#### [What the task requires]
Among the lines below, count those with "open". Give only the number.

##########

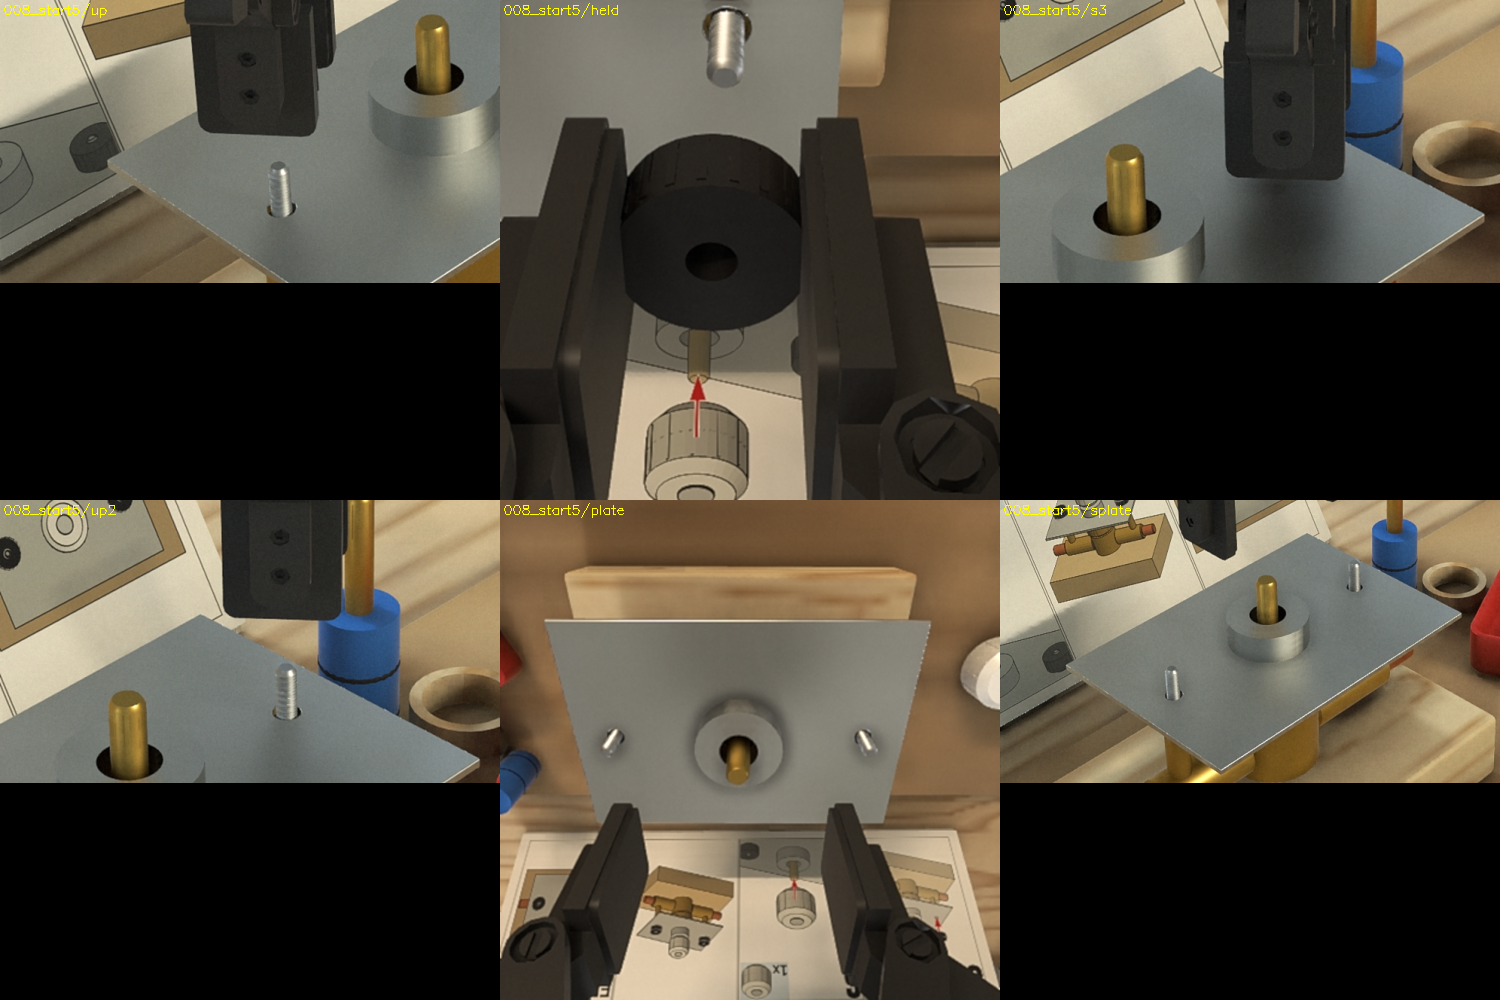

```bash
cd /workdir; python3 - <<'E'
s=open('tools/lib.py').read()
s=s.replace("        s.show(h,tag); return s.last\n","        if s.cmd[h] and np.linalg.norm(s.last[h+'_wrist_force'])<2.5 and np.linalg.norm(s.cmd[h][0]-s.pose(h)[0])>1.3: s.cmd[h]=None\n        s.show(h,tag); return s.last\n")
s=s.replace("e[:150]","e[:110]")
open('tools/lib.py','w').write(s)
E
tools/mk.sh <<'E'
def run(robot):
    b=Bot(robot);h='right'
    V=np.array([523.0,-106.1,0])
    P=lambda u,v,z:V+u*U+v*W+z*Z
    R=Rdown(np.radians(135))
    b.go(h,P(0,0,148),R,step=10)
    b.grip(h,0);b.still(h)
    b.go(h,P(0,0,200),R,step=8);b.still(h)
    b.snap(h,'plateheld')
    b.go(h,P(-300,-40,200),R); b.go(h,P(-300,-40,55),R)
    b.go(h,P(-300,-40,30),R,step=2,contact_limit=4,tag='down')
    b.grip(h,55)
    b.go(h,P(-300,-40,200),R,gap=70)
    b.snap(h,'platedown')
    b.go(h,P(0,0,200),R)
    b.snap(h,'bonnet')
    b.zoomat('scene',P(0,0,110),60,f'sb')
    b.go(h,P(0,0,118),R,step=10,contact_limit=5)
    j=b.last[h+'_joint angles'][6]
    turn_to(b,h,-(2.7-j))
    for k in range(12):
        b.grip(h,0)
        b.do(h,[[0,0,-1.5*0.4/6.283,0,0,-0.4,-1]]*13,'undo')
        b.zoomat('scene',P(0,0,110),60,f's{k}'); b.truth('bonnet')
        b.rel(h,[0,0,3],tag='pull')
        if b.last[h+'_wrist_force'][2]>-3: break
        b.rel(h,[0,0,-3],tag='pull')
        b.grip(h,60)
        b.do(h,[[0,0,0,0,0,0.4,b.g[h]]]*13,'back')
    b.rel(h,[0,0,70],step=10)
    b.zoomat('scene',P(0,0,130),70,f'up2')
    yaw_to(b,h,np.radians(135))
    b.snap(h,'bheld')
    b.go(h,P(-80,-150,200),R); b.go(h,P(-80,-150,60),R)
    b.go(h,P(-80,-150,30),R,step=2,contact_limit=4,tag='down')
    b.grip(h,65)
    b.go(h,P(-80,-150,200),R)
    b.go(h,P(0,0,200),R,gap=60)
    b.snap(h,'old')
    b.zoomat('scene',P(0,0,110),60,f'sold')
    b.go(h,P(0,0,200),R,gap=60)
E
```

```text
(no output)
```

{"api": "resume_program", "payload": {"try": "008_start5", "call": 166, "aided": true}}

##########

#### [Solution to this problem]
2